Now that I'm trying to do my own thing in life, I feel so ill-equipped. I can't remember all the things I thought I learned in grade school and I sound like the uneducated ass I do NOT want to be. Wait, I AM the uneducated ass I do not want to be! I used to learn things with the goal of getting a pretty little letter of praise from the school officials telling my family what a wonderful person I was because my grades were better than the average joe. Whoopiefriggindoodle! Those numbers are so impersonal and meaningless to me now. Now I want to learn for myself. Now I want to learn because I have worthy goals for which to use my knowledge. I am no longer scared of a failing grade. Well, that's a lie. I am still a little averse to that icky letter F. But now I am able to accept that F in all its F'ing glory (hah sorry) and learn from it. I want to create knowledge, not just reuse it!

And another point. My 4.0s and steady stream of gold stars throughout grade school set unrealistic standards and expectations for other students. I think our grading system is so skewed now. The common view is that if our students aren't passing with straight As, then surely our teachers aren't doing a good enough job. So now teachers are pressured to pass out As like free candy. And that is an issue because our standards have lowered.

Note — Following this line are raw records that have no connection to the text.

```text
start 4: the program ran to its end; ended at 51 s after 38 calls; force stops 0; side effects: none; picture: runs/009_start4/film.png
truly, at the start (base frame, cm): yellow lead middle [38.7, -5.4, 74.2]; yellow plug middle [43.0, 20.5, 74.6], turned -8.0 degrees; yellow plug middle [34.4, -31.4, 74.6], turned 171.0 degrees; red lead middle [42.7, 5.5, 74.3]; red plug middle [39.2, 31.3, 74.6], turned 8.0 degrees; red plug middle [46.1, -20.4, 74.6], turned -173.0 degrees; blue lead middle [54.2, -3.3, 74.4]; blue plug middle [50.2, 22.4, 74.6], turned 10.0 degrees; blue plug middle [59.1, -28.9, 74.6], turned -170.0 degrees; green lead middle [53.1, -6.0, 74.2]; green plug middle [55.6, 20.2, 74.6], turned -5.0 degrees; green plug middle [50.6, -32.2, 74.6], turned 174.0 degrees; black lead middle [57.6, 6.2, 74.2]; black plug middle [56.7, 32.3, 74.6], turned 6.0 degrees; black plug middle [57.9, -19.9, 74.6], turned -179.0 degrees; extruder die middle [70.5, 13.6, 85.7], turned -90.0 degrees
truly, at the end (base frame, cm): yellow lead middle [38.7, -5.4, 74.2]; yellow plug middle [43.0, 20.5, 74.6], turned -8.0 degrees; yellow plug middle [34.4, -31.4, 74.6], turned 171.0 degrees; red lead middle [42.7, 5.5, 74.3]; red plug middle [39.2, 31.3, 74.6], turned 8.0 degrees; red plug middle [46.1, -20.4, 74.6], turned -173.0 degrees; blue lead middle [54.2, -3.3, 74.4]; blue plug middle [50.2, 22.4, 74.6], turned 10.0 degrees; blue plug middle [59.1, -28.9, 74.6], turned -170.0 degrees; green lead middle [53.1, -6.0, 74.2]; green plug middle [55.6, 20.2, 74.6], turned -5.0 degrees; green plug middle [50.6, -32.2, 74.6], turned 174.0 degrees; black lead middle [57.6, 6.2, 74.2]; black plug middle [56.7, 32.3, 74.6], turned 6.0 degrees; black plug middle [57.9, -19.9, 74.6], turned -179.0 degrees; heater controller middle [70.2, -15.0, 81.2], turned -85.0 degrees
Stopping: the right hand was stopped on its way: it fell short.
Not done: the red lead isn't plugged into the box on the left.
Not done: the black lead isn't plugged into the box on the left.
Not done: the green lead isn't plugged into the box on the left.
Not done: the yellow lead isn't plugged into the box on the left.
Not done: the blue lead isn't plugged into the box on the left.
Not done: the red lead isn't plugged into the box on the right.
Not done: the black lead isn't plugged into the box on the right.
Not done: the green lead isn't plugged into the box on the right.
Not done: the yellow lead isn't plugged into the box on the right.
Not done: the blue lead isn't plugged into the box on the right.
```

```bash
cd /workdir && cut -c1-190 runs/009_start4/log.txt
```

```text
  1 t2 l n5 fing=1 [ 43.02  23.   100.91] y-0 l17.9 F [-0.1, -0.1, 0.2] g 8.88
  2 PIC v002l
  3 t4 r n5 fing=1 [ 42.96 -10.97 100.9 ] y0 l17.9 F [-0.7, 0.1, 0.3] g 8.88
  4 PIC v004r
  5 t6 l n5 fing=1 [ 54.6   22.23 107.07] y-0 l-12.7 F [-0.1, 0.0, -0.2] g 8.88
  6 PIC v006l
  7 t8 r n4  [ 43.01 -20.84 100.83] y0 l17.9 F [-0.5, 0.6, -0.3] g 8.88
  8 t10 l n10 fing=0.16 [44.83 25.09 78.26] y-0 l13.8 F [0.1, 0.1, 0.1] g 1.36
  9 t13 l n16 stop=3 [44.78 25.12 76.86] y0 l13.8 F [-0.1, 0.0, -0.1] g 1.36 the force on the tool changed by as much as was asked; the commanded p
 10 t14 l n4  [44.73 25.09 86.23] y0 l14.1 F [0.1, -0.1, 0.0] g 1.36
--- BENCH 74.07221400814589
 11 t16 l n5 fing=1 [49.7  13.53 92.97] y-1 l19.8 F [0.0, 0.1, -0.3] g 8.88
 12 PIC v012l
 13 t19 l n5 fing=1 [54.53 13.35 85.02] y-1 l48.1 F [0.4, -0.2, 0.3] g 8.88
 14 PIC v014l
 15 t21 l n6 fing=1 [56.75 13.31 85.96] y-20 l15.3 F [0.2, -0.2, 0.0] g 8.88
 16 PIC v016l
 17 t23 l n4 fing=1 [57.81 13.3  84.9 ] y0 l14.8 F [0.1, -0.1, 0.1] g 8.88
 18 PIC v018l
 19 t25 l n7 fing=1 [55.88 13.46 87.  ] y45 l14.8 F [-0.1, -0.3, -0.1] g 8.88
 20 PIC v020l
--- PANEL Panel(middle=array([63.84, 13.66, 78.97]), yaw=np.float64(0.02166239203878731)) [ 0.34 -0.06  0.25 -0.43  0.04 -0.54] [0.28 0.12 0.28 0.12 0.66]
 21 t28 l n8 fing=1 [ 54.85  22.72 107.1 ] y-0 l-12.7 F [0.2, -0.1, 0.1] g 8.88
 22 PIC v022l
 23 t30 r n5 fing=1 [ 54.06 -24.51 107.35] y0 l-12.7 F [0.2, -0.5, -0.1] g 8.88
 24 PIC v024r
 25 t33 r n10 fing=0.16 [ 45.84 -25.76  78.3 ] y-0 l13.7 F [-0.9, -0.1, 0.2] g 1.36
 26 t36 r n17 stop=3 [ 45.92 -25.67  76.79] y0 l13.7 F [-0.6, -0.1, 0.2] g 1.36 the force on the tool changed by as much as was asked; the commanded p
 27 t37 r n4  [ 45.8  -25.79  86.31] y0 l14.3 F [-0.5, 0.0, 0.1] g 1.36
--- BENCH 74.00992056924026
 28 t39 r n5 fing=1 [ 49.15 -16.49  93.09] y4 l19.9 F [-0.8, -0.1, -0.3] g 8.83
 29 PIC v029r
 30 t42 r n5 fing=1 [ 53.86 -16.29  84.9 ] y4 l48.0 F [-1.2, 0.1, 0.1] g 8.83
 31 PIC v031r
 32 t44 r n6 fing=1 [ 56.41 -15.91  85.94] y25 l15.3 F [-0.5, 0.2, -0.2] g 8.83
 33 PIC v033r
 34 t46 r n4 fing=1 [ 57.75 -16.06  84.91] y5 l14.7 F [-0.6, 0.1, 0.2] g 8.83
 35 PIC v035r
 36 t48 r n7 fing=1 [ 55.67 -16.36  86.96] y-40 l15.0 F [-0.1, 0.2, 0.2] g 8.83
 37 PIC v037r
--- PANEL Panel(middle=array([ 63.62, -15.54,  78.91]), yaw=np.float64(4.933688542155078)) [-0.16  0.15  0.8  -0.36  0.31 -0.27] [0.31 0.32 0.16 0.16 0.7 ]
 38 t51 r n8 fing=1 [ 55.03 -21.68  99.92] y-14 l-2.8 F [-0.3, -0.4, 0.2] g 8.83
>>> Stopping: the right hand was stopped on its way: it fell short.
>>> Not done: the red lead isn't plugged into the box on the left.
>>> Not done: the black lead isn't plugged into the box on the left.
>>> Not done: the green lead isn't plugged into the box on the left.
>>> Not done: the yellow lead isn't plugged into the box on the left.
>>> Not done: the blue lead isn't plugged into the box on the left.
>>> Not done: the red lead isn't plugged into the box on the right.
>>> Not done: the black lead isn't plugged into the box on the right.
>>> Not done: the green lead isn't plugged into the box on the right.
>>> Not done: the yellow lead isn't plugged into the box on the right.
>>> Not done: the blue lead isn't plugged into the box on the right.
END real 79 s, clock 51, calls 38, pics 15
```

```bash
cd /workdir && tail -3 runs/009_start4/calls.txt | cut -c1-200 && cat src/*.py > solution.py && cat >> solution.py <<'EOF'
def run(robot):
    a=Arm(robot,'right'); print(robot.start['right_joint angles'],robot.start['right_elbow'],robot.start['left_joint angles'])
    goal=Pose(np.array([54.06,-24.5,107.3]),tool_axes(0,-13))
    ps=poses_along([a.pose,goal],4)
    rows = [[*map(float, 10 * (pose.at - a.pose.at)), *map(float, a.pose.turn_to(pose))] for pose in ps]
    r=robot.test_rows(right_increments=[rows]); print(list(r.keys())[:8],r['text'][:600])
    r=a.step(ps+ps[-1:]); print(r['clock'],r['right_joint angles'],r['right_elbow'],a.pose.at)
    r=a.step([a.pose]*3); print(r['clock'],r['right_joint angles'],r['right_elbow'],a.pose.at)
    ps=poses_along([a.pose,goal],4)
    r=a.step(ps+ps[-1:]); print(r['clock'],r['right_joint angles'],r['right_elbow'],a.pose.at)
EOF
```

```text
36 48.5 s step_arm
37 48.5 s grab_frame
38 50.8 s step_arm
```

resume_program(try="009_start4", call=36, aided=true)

And the kids who failed all their classes? Complete failures, right? Well it seems as though that's what our education system would have them believe. Their self-esteem is lowered to the point that they literally have no reason to care anymore, and I can't blame them. Once their grades get so low it really can appear pointless to keep trying in a broken system that is not well-adapted to their needs. The systems of our society so violently shove these youths down the ladder and make it exceedingly difficult to climb back up to the top! Or at least society's idea of 'the top.'
But what kills me most is that many of these kids are so much more gifted than many of the golden children with their beautiful 4.0 gpas. These children know what it means to fail, and they figured it out early on in life. Now would it not be beneficial to support these 'failures' and offer them other methods for achieving their goals? And I don't mean, 'hey, sonny there's a community college you can go to. It's your only option since you F'ed up.' There is such a BS social stigma attached to that. Like if you don't spend obscene amounts of money for your 4-year degree then you are clearly not an educated individual or something. Bull. Shit. I sit everyday in my classes with a bunch of blind bats paying obscene amounts of money to sit in classes they hate so they can get a fancy degree and make their parents proud. They aren't learning anything that they enjoy, and they are NOT benefitting our society as a whole. Instead their scholarship money is being wasted when kids paying for community college out of their own wallets could be using it to achieve something worthwhile.

Let's get our heads in the game. Let's enjoy our lives. Let's enjoy learning. And let's do these things for our own selves. I quit playing into the system. I give up. I have some dreams and I want to achieve them. I am going to ask questions in my classes. And I'm not going to dumb myself down so I can feel like I fit in with a group of dweebuses. I'm not a dweebus. I finally learned to have a little respect for myself, and I'm going to exercise my right to take care of myself. YOU ARE INTELLIGENT! YOU ARE WISE! YOU ARE BEAUTIFUL! YOU ARE YOU! OWN IT! Feel free to make mistakes. Learn from those mistakes. And then go kick some life ass with those learned lessons.